Providers of legal services will be exempt from requirements to register as agents of a foreign power under proposed security legislation, the government revealed today. It was announcing the introduction of the Foreign Influence Registration Scheme under an amendment to the National Security Bill.
The announcement said the scheme will 'increase the transparency of political influencing activity being carried out for a foreign power or entity; help safeguard UK democratic institutions from covert influence; and better inform us as to the nature, scale, and extent of foreign influence in our political affairs’.
The scheme will be two-tiered, the government said.
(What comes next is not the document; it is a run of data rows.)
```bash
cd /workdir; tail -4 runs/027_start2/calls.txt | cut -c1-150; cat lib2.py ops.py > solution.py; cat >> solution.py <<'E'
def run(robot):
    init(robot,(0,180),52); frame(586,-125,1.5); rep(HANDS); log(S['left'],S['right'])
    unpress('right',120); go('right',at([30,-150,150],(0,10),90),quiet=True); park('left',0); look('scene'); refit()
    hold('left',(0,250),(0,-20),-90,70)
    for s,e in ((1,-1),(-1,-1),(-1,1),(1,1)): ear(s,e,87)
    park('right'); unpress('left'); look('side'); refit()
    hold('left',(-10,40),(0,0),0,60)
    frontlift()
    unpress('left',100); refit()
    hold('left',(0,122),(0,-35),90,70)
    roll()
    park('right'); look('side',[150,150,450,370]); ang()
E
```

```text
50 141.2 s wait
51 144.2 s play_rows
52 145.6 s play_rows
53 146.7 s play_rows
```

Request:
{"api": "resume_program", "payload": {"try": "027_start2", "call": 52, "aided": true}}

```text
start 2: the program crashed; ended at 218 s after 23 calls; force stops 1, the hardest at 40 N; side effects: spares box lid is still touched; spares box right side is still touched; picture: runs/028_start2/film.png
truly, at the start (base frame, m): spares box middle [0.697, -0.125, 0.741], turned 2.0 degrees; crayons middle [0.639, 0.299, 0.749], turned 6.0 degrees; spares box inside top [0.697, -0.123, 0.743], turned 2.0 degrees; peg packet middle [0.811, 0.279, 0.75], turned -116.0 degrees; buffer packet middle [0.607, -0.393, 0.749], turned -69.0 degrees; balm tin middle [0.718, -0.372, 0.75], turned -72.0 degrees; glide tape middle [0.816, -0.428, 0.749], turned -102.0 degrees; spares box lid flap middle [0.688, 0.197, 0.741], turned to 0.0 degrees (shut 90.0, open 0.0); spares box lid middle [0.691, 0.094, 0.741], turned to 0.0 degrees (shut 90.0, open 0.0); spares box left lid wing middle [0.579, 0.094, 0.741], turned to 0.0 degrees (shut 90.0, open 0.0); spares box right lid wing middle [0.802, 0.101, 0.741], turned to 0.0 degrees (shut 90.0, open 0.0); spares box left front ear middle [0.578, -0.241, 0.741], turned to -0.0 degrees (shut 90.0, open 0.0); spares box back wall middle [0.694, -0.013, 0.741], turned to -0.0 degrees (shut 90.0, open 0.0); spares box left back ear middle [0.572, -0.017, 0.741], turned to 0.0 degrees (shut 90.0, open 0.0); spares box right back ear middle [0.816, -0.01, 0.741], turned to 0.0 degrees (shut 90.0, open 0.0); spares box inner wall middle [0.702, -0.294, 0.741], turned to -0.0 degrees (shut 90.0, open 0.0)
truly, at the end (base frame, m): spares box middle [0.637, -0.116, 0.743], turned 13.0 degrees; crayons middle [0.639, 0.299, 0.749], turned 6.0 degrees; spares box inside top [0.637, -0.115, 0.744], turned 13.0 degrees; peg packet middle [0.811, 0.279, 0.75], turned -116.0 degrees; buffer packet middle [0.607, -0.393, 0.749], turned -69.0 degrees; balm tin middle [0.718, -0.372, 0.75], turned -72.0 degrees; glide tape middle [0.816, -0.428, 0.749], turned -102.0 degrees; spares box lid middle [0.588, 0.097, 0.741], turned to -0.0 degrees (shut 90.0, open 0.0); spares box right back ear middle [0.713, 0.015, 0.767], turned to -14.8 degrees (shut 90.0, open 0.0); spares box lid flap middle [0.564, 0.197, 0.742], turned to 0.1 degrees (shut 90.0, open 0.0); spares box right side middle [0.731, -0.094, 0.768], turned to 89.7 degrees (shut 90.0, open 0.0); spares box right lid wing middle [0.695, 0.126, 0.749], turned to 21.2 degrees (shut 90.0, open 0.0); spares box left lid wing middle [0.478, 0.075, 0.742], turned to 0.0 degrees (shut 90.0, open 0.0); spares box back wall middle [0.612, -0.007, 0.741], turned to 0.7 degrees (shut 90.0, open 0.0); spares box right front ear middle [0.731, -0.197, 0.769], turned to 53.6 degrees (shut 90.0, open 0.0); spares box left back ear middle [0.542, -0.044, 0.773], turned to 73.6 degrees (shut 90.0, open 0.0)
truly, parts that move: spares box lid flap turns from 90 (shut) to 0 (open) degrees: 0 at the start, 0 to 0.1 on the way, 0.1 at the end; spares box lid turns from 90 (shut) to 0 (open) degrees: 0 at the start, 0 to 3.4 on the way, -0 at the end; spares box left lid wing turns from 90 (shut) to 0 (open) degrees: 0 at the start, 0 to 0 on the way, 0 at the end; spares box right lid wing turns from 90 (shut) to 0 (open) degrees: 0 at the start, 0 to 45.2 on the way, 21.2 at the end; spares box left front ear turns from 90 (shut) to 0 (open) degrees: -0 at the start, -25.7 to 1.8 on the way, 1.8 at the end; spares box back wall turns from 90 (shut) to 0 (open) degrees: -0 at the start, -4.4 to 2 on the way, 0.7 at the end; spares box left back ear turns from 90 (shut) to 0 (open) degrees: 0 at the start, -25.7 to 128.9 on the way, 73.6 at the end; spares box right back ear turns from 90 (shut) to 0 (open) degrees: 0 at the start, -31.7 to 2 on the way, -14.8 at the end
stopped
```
The primary tier will require the registration of political influence activities within the UK 'at the direction of a foreign power or entity'. A person registering will need to declare who they are in an arrangement with, what activity they have been directed to undertake, and when the arrangement was made.
Exceptions to those who would need to register include those working for a foreign power in their official capacity, those with diplomatic immunity, those who provide legal services, those working for news publishers and those in an arrangement to which the UK government is party.
Failure to register or providing false or misleading information would be punishable by up to two years’ imprisonment, a fine or both.
An enhanced tier allows the home secretary to make it an offence for anyone to carry out any activity in the UK at the direction of a specified foreign power or foreign power-controlled entity without being registered. The penalty for offences involving the second tier would be up to five years imprisonment.
The public register will be posted on a government website.
MI5 director general Ken McCallum said: 'The new Foreign Influence Registration Scheme will make it harder - and riskier - to operate covertly in the UK at the behest of a foreign power. It will also increase openness and transparency around the scale of foreign influence in our political affairs and make it harder for our adversaries to undermine our democracy.'
Earlier this year, the speaker of the House of Commons identified a London solicitor in an 'interference alert' about alleged activities on behalf of China.
The National Security Bill is currently in its House of Commons committee stage.